Transitioning from the chaos of air travel, Pete and Patrick delve into a discussion about religious education, specifically focusing on Catholic schools in Texas. They explore the intersection of faith, education, and children's understanding of religious symbols.
Key Discussions:
Exploring Catholic Schools:
Children's Perception of Religious Symbols:
Uniforms and Individuality:
Modern Challenges in Religious Institutions:
Notable Quotes:
Patrick (37:54): "My son goes, why did someone throw diamonds at him? They thought that the nails were diamonds that someone threw at him."
Pete (43:54): "You just made it sound like Jesus is on the cross because it was a rough crowd and he was having a bad set. Had a bad set and they nailed him up there."
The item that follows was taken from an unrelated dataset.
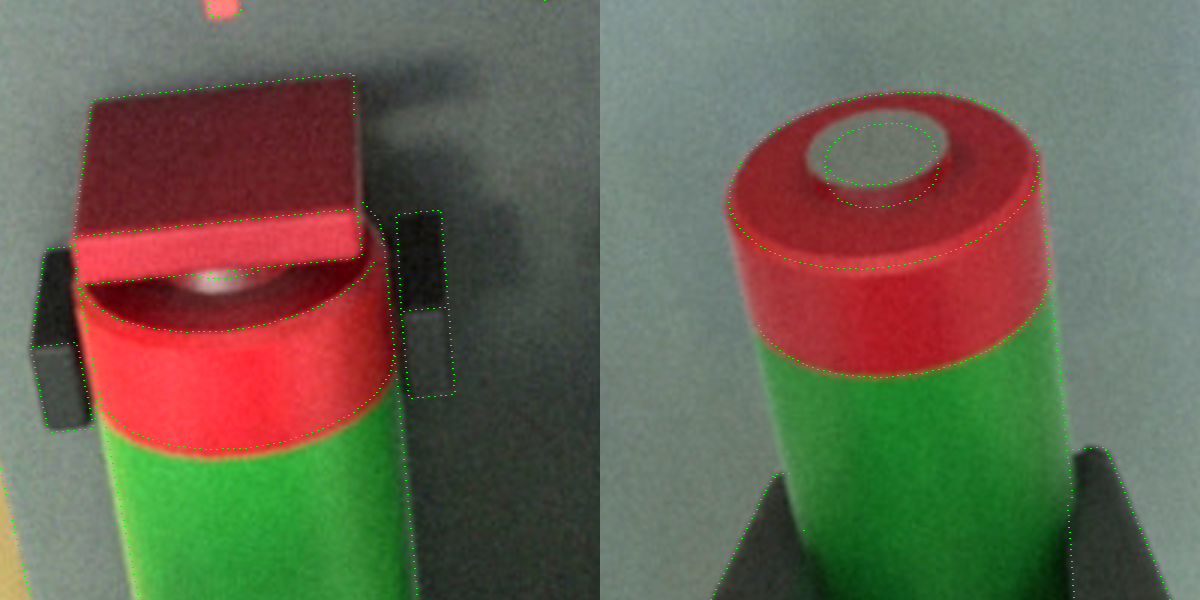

Patrick (56:11): "If my kids got a shot, I tell them, listen, you want to be a priest, you be the best. You'd be the best of the best. And you go and try and be the Pope."
Throughout the episode, Pete and Sebastian intersperse their conversation with playful banter, humorous hypothetical scenarios, and comedic takes on serious topics. They discuss the implications of religious leadership, the hypothetical logistics of Papal requests, and the amusing dynamics of celebrity interactions.
Key Highlights:
Papal Permissions and Family Dynamics:
Cologne on Coffins:
Celebrity Encounters:
Notable Quotes:
Pete (60:05): "I don't know if anyone's ever banged in the Vatican. Can you imagine saying that?"
Patrick (62:27): "He was sleeping in the Vatican getting chef meals, you know?"
Conclusion
Episode 654 of The Pete and Sebastian Show masterfully balances comedic storytelling with insightful discussions. From the maddening intricacies of airplane etiquette to the profound yet humorous exploration of religious education, Pete and Sebastian offer listeners a rich tapestry of laughter intertwined with thoughtful reflections. This episode not only entertains but also invites listeners to ponder the everyday situations that shape our experiences and beliefs.
Notable Quotes Overview
On Airplane Etiquette:
On Religious Education:
On Humorous Hypotheticals:
This summary encapsulates the essence of Episode 654, highlighting the comedic elements and the hosts' ability to traverse diverse topics with ease and humor. Whether you're a regular listener or new to The Pete and Sebastian Show, this episode promises both laughter and meaningful conversation.